Hawn’s campaign office ‘made such a stink about it’ that Elections Canada put on extra staff in Edmonton Centre on voting day. Hawn won that election.
A year later, in January 2007, Elections Canada issued a release about the results of its investigation into Hawn’s complaint. It found 93 voters who used what it called ‘non-residential addresses’ and reports it interviewed ‘most of these electors.’
The upshot of the investigation was that 21 voters who did not live in Edmonton Centre were revealed to have voted there. Elections Canada found that all had ‘updated’ their addresses, although the report doesn’t say when that happened. The report says none voted twice and nor was any link found between them.
Perhaps because of Hawn’s complaint, the report goes on to say, ‘On election day, electors listed at potential non-residential addresses, including these 21, were highlighted on the lists of electors, and election officers obtained proof of residence from these electors before they voted.’
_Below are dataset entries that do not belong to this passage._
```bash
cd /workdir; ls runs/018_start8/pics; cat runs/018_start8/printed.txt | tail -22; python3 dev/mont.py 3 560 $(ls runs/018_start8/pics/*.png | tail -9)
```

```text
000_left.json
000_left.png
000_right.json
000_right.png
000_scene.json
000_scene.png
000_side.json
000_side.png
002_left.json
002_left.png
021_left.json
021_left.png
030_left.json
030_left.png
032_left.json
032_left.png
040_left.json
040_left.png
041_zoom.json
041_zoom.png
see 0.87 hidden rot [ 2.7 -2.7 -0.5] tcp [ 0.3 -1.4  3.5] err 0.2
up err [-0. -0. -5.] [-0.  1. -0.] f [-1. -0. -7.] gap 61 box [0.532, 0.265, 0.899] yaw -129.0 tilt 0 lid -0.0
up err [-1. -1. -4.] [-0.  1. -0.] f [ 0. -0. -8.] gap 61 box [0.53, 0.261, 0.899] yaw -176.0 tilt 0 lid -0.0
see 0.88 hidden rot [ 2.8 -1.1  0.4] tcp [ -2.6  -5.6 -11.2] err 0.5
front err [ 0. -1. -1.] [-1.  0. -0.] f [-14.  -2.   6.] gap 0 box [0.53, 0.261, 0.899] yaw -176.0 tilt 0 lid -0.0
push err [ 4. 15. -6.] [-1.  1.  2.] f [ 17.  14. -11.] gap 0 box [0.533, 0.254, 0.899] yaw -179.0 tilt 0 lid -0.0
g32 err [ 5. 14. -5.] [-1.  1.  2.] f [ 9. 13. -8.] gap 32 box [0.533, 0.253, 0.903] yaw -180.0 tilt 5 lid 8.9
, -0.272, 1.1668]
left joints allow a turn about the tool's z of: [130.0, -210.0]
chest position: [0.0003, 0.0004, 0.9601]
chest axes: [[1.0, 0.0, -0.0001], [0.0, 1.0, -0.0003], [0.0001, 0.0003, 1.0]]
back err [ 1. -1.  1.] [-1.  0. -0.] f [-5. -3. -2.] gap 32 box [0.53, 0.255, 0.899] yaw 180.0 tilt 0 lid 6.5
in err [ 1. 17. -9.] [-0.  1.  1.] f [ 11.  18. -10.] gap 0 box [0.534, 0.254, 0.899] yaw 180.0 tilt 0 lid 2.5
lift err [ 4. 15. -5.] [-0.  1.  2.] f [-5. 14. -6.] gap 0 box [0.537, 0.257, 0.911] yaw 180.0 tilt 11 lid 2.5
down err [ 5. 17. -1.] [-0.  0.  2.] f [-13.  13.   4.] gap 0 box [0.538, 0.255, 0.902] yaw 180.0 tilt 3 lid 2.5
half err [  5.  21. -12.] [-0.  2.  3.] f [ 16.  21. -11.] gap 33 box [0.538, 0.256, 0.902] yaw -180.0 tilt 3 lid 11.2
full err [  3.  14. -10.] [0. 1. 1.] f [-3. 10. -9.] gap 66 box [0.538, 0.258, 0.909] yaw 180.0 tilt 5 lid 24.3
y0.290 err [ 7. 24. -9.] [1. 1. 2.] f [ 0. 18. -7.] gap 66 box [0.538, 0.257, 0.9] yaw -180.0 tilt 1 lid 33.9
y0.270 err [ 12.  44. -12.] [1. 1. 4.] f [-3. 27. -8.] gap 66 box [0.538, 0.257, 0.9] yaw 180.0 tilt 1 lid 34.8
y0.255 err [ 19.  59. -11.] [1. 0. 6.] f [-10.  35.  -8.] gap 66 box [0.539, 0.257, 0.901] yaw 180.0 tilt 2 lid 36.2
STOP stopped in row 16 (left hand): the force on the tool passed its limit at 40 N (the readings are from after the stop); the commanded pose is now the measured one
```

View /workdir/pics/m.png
Blithering idiot parliamentary secretary to Prime Minister Stephen Harper, Paul Calandra:
told the House that in the 2006 election, as a scrutineer for the Conservative Party, he had seen his dead mother’s name on a list of voters who were recorded as having already voted.
‘She had actually passed away in 2005, and when I asked the person why her name was checked off the list, she assured me that my mother had been in earlier in the day to vote. When I explained to her that was not possible, I was ushered out of the polling station,’ Calandra said.
Reached by phone late Tuesday, Calandra said he made a mistake when he said he was a scrutineer in that election.
Sigh. Well, it is Calandra after all.